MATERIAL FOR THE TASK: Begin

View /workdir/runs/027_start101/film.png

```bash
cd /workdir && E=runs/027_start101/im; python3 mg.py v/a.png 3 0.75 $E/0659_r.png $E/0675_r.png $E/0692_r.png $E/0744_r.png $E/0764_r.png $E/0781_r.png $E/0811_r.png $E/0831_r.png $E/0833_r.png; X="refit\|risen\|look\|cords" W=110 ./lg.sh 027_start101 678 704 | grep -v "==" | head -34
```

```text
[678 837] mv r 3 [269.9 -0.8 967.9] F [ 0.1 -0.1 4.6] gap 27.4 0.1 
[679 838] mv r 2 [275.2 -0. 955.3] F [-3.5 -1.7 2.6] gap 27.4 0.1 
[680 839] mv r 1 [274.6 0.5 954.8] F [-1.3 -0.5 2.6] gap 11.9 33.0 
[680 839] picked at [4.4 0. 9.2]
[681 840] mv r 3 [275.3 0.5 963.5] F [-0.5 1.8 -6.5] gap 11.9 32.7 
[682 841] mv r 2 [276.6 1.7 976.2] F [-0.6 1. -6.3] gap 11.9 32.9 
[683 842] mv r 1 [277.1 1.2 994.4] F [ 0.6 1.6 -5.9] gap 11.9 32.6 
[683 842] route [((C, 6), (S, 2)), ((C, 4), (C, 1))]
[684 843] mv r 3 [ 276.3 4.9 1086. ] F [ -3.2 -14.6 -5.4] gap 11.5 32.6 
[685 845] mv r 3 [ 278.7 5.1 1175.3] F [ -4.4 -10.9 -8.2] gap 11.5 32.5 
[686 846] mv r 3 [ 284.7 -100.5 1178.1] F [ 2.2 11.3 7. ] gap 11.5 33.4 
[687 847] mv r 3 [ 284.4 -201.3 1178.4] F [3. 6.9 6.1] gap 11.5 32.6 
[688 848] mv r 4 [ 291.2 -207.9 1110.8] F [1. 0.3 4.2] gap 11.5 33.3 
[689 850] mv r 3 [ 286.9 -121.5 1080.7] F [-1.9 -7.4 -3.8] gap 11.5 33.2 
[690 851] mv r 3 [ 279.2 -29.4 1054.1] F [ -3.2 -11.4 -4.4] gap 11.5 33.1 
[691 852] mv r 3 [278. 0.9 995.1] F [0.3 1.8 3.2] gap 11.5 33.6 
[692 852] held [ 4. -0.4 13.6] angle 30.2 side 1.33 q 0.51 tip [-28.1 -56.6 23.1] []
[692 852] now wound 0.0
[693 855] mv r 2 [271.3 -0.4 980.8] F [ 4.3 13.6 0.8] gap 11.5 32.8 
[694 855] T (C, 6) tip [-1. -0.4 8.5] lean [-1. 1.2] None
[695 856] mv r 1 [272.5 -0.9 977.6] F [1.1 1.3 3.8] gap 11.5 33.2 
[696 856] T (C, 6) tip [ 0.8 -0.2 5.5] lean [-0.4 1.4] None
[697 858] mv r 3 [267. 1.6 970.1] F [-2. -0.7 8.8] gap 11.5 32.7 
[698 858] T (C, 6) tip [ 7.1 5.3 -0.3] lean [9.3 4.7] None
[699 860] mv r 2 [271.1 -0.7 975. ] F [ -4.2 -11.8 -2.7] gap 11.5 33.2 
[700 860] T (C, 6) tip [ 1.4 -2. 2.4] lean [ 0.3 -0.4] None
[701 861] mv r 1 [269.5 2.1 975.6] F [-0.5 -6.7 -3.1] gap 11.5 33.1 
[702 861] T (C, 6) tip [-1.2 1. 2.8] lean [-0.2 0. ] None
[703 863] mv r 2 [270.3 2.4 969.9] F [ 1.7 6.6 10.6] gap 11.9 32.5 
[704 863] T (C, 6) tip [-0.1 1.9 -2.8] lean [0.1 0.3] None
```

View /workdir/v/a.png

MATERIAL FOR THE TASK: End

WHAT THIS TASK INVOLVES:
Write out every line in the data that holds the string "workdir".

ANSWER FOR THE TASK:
View /workdir/runs/027_start101/film.png
cd /workdir && E=runs/027_start101/im; python3 mg.py v/a.png 3 0.75 $E/0659_r.png $E/0675_r.png $E/0692_r.png $E/0744_r.png $E/0764_r.png $E/0781_r.png $E/0811_r.png $E/0831_r.png $E/0833_r.png; X="refit\|risen\|look\|cords" W=110 ./lg.sh 027_start101 678 704 | grep -v "==" | head -34
View /workdir/v/a.png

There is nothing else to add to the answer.